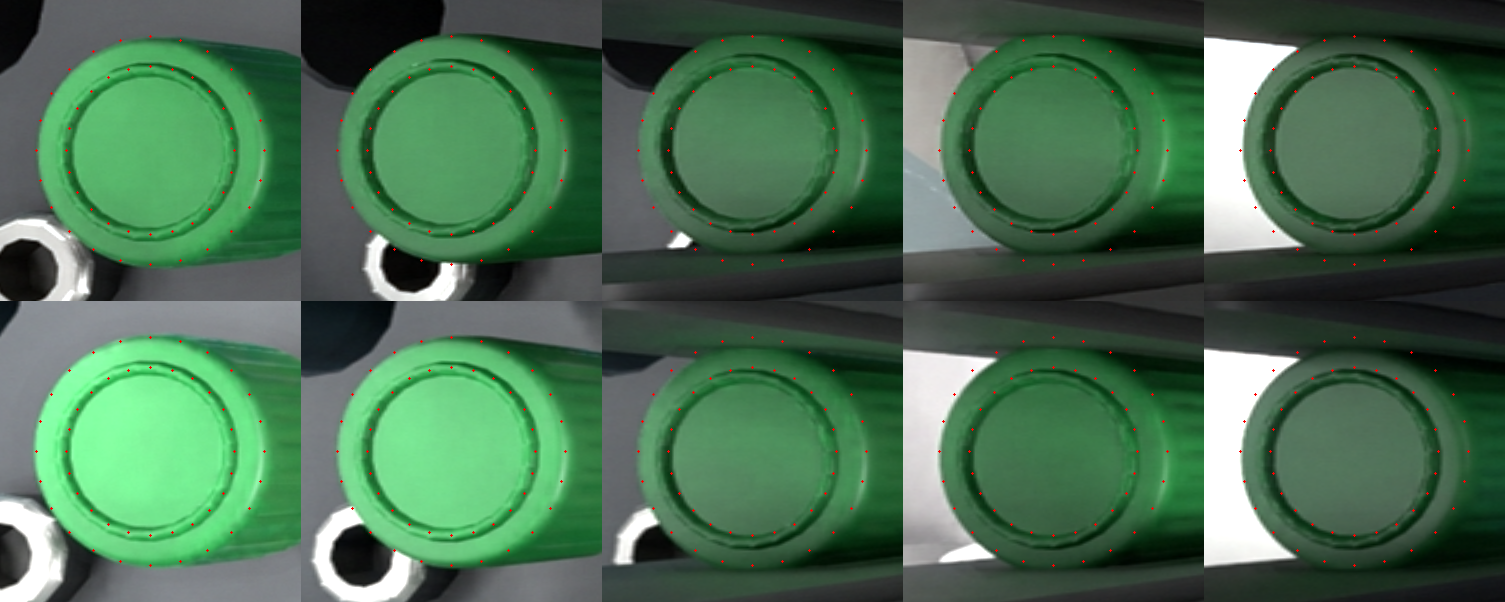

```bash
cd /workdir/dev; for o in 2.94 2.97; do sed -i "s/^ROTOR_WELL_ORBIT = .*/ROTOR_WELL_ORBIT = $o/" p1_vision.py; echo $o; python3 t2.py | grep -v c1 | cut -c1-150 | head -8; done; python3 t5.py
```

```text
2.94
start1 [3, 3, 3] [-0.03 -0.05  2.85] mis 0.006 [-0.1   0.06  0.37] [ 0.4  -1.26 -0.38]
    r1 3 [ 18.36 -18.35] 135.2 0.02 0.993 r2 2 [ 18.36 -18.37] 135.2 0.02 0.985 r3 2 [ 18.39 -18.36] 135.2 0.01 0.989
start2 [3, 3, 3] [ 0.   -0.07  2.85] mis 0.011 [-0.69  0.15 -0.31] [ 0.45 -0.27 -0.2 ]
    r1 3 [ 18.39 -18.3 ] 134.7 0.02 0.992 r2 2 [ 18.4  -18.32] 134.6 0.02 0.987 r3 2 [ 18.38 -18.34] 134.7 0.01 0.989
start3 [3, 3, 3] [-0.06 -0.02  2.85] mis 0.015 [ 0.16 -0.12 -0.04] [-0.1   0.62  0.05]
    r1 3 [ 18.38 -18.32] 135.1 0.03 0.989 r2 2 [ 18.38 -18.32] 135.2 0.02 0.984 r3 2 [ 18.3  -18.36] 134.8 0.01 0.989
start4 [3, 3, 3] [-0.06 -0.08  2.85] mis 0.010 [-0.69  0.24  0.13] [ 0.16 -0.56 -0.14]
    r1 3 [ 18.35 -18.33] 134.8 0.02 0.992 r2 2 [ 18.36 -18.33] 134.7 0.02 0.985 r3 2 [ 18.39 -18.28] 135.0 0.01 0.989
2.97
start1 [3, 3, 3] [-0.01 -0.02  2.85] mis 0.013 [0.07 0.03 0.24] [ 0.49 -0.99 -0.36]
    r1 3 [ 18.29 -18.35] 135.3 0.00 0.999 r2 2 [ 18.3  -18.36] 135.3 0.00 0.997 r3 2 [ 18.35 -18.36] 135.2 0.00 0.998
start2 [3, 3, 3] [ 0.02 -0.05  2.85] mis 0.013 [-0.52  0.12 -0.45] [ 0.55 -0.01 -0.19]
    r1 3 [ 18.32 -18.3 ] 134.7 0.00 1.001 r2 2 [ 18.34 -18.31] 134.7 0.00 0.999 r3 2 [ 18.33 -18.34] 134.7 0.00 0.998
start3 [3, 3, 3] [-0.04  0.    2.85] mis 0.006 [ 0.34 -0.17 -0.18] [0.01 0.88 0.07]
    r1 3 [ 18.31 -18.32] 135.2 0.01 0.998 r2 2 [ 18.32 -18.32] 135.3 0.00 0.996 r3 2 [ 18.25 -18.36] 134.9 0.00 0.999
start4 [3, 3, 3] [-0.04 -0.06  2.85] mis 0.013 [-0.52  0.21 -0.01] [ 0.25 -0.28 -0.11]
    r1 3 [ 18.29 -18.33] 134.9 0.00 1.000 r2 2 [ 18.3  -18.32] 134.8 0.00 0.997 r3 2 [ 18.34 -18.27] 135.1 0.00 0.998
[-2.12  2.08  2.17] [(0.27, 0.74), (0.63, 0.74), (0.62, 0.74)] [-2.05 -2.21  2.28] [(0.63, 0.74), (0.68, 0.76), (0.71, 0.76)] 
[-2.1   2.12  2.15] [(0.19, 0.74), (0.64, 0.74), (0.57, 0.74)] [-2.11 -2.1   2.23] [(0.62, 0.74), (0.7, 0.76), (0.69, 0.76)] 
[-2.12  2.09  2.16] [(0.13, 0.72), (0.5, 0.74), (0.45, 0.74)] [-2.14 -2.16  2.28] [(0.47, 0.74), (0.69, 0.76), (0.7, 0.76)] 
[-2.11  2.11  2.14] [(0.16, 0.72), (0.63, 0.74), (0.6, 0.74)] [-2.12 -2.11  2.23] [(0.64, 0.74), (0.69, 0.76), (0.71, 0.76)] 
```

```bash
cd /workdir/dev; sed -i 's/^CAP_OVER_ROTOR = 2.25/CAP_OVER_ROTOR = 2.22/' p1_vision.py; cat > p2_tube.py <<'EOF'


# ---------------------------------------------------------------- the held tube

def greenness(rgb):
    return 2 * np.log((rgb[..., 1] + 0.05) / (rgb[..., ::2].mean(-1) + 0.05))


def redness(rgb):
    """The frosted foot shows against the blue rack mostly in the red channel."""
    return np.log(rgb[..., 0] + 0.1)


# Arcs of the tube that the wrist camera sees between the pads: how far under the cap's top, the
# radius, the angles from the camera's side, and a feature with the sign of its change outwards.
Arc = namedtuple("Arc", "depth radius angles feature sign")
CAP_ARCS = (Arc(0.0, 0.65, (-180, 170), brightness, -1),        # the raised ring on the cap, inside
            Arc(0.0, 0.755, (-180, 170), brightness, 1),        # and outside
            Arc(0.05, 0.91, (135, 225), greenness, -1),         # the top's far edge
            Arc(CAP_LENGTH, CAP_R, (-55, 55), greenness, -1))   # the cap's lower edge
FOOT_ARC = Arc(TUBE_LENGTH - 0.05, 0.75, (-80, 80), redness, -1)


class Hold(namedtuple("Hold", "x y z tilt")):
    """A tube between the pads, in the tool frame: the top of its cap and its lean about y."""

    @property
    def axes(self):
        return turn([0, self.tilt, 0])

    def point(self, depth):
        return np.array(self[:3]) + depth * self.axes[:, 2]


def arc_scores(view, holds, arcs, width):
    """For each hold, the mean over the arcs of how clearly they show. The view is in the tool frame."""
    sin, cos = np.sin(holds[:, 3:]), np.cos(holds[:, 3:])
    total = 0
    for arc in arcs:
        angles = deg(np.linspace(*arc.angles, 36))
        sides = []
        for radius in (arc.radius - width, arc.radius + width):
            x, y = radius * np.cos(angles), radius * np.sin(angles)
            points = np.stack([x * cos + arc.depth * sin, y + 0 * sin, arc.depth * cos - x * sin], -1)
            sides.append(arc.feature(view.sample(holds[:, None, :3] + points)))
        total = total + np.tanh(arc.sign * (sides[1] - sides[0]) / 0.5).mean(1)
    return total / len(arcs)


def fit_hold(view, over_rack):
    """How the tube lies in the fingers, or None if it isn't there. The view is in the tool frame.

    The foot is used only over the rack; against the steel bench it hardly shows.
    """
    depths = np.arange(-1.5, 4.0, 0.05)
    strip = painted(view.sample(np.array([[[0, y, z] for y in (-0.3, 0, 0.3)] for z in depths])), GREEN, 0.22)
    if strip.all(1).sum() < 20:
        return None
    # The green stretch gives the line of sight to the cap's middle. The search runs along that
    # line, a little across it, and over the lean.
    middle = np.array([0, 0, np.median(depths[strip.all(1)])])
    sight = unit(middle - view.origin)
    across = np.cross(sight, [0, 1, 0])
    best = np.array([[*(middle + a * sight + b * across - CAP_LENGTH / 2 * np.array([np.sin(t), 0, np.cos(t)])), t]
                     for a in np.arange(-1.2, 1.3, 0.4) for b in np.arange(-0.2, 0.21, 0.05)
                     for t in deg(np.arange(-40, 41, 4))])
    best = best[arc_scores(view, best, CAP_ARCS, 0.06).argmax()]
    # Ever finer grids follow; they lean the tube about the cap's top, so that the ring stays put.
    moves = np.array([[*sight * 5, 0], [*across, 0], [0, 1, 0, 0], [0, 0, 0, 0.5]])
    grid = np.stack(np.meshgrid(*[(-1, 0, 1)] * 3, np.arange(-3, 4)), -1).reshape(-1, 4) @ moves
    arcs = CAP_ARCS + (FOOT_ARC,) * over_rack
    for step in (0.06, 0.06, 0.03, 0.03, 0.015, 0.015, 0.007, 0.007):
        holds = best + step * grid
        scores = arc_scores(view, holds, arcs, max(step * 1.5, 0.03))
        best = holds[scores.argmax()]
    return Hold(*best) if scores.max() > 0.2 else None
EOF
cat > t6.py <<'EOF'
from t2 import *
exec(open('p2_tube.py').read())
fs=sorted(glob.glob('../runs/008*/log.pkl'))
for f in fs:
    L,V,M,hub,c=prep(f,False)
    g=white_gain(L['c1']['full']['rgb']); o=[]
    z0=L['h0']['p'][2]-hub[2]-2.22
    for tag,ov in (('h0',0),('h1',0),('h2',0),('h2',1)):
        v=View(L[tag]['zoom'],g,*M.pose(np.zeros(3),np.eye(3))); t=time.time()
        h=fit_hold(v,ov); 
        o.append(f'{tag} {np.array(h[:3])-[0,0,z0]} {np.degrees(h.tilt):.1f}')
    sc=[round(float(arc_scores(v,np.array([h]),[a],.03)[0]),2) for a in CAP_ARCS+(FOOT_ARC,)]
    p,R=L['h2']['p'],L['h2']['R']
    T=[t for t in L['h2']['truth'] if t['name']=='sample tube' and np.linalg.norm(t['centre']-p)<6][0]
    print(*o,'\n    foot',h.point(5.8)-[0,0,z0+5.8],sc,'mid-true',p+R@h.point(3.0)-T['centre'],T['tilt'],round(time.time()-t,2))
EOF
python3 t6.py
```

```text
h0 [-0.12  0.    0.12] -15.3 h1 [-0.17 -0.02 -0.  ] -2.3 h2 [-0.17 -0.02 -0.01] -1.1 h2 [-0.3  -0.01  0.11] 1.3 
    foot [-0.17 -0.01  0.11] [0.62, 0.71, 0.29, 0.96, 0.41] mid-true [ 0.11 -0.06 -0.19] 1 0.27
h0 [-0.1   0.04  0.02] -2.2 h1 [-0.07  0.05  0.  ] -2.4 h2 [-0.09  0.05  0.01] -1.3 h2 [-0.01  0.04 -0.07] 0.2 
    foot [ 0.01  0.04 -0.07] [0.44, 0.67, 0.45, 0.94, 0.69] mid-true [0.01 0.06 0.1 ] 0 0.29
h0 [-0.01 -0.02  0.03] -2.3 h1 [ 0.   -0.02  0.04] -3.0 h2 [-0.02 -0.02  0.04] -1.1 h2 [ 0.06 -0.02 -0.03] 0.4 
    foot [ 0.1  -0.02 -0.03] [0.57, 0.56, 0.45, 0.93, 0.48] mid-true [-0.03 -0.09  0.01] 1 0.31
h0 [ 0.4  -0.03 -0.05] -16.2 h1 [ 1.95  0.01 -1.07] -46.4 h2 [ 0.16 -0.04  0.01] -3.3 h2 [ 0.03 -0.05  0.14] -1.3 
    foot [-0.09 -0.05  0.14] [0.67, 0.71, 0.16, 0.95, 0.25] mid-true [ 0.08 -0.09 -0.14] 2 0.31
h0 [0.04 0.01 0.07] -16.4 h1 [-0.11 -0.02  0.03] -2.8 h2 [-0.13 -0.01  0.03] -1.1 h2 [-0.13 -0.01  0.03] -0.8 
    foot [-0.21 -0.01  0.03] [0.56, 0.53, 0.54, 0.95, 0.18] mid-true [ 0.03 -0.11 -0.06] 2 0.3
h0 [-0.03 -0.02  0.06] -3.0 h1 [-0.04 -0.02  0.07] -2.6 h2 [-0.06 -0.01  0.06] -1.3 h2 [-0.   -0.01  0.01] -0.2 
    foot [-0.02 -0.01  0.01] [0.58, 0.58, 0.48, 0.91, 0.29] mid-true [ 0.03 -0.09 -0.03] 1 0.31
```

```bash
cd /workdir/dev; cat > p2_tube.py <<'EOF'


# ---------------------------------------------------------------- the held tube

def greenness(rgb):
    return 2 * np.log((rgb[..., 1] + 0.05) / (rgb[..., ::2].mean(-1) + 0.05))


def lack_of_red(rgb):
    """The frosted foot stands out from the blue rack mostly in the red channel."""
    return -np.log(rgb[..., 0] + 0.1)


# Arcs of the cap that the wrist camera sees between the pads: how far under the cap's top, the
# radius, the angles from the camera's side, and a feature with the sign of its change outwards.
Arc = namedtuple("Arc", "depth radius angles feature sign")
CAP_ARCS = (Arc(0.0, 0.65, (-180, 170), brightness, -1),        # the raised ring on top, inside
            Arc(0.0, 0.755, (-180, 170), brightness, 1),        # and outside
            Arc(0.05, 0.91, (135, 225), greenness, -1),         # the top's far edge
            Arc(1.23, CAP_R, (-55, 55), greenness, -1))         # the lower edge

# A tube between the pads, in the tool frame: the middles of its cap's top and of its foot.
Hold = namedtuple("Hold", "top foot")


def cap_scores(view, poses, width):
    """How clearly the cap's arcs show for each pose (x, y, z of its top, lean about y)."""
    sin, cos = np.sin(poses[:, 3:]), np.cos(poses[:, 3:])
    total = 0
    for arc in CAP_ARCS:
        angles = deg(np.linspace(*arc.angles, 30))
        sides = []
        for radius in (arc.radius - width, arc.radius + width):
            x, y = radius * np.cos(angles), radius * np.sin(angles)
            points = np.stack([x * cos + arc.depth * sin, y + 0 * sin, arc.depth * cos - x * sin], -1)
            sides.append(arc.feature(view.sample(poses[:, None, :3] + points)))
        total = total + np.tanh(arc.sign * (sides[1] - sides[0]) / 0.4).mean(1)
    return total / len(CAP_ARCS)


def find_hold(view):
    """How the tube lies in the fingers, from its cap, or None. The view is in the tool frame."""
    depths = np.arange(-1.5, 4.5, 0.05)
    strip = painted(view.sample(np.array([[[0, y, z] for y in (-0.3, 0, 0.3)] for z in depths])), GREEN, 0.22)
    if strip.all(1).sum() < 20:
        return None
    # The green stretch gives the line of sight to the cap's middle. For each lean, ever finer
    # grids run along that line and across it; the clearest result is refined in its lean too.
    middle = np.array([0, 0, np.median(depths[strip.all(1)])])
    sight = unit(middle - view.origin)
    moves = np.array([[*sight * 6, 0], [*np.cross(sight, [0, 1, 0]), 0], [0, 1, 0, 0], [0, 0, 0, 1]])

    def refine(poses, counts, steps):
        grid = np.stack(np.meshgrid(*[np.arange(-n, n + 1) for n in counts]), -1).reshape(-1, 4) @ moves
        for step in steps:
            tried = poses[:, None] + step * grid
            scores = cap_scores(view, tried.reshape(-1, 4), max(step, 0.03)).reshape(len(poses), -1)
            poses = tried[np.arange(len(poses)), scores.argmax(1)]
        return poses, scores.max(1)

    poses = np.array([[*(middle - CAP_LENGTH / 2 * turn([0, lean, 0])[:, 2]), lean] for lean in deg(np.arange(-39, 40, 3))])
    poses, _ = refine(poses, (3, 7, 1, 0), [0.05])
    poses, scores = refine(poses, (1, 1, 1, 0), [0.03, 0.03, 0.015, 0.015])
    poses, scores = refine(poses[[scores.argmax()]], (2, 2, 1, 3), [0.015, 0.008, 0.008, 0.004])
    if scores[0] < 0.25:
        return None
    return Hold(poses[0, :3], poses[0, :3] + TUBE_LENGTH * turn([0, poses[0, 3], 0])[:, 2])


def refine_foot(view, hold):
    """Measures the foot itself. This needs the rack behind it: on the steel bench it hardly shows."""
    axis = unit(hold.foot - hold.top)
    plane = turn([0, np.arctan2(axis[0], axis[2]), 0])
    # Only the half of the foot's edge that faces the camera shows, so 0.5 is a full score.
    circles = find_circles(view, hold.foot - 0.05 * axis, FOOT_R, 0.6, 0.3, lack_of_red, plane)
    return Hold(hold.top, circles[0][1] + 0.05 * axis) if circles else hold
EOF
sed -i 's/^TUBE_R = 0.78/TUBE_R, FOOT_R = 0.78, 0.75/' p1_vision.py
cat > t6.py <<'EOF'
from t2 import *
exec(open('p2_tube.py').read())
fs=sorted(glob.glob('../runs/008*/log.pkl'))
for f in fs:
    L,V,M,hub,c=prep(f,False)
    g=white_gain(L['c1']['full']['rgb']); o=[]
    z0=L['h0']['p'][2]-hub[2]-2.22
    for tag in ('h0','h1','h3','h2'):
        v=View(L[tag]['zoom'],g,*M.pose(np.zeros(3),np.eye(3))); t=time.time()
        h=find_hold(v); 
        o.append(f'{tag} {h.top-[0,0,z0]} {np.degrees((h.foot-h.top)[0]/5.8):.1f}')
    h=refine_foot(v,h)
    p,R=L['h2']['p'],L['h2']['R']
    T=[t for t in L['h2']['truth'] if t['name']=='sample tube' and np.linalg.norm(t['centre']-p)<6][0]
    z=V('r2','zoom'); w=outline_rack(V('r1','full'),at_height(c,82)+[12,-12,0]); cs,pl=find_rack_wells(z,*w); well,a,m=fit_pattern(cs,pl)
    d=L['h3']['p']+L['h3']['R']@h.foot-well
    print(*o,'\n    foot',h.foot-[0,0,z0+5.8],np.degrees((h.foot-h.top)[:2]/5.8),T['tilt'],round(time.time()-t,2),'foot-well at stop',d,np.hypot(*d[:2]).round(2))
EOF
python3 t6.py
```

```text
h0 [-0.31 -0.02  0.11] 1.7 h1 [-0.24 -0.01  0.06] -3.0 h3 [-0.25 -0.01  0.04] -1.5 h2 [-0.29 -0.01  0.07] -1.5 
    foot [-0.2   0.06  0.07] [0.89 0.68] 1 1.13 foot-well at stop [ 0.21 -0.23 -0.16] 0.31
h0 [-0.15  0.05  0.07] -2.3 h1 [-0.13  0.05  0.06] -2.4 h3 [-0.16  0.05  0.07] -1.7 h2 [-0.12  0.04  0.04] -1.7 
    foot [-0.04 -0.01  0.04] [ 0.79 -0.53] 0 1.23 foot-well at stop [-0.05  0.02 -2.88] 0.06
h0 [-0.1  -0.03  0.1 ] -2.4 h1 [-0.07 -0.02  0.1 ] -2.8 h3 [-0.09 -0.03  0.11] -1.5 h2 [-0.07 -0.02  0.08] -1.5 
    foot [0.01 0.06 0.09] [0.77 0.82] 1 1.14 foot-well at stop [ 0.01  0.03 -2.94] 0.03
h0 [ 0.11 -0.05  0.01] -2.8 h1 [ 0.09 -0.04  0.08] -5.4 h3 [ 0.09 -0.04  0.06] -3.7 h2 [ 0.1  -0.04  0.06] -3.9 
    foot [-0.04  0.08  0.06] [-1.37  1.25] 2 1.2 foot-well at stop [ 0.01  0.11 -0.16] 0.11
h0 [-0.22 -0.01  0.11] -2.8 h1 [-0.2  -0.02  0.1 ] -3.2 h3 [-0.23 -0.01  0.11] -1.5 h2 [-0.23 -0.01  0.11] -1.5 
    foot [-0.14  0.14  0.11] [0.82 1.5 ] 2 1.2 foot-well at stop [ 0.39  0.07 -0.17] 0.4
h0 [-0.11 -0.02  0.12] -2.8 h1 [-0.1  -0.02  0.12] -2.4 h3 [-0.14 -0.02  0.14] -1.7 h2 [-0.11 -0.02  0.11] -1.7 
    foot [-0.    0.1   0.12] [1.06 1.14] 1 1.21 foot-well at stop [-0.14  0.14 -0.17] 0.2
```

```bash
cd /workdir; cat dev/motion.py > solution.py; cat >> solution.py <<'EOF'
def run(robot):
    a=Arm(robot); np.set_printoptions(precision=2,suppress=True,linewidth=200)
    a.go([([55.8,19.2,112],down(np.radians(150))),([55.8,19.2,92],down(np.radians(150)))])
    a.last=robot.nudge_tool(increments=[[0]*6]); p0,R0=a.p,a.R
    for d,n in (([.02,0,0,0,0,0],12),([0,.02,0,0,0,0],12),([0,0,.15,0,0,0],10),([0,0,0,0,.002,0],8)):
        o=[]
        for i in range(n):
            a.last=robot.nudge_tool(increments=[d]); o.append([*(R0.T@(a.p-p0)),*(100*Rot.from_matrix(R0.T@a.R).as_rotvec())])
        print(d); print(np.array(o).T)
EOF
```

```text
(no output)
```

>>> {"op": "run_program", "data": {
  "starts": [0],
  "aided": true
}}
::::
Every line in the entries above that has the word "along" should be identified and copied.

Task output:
    # The green stretch gives the line of sight to the cap's middle. The search runs along that
    # grids run along that line and across it; the clearest result is refined in its lean too.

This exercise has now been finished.